In eine randomisierte Doppelblindstudie werden 159 schwangere Frauen aufgenommen. Einschlusskriterium ist eine Atopie in der Familienanamnese ihres ungeborenen Kindes. Die Frauen beginnen zwei Wochen vor der Entbindung mit der Einnahme von täglich zwei Kapseln Lactobacillus GG oder Plazebo. Stillende Mütter können die Einnahme bis sechs Monate nach der Entbindung fortsetzen.2 Andernfalls erhalten die Kinder den aufgelösten Kapselinhalt. Bis zur letzten Untersuchung nach zwei Jahren brechen 27 (17%) der Mütter die Studie ab, 14 unter Plazebo und 13 unter Probiotikum. Von den verbleibenden 132 Kindern haben 31 (46%) der 68 Kinder nach Plazebo und 15 (23%) der 64 Kinder nach Lactobacillus GG eine atopische Dermatitis. Die Ergebnisse der Studie werden jedoch nicht auf die ursprüngliche Anzahl der Kinder (Intention-to-treat-Analyse) bezogen. Eine ungleiche Verteilung der nicht in die Auswertung eingegangenen Kinder kann theoretisch das Ergebnis beider Behandlungsarten angleichen ("worst case scenario").

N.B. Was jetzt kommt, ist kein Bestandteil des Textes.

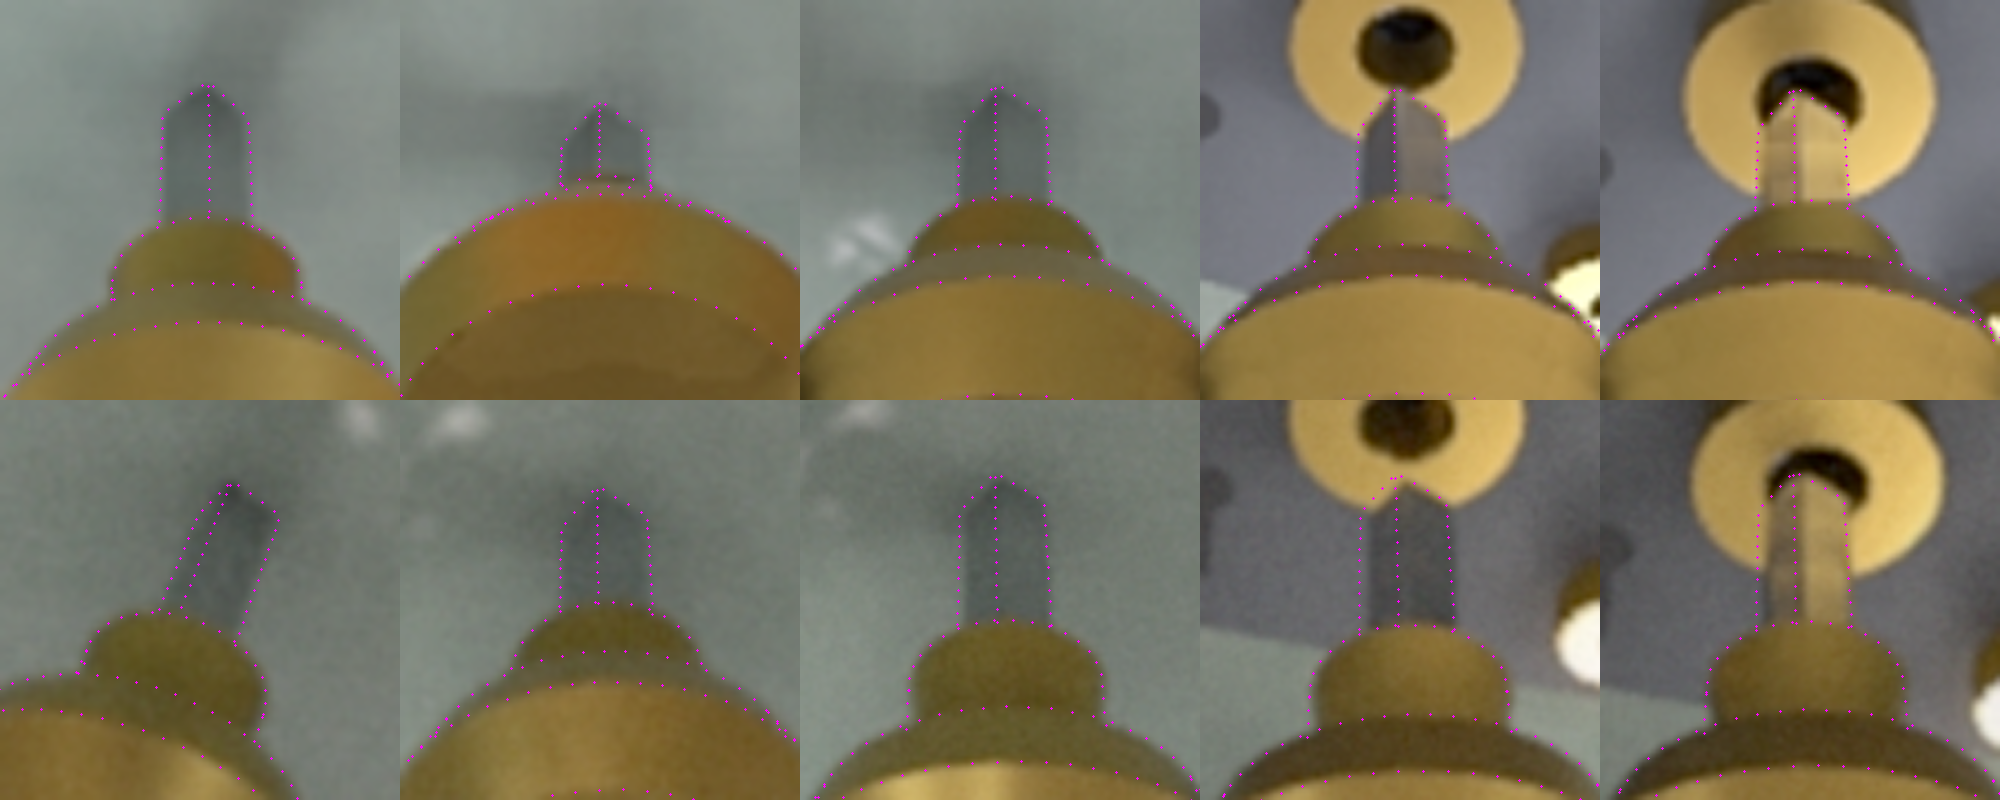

In einer zweiten randomisierten Doppelblindstudie, in der 27 Säuglinge mit atopischer Dermatitis hydrolysierte Diätmilch erhalten, nehmen die Symptome unter verschiedenen Bakterienzusätzen innerhalb von zwei Monaten deutlich stärker ab als ohne Zusatz.3 Nach weiteren vier Monaten sollen jedoch in jeder Behandlungsgruppe ähnlich viele Kinder beschwerdefrei sein.

In Einzelfällen kann Lactobacillus bei Immungeschwächten mit Septikämie, Endokarditis und Leberabszessen einhergehen.4 Schädigung Neugeborener durch Lactobacillus GG ist nicht auszuschließen.5 Dies gilt vor allem für gefährdete Kinder, etwa mit Herzfehler oder Infektion.

Die vorliegenden Daten suggerieren einen Effekt von Lactobacillus GG (LGG Kapseln) bei atopischer Dermatitis. Wegen methodischer Mängel steht ein Nutzenbeleg jedoch aus. Insbesondere fehlen Langzeituntersuchungen mit ausreichender Probandenzahl.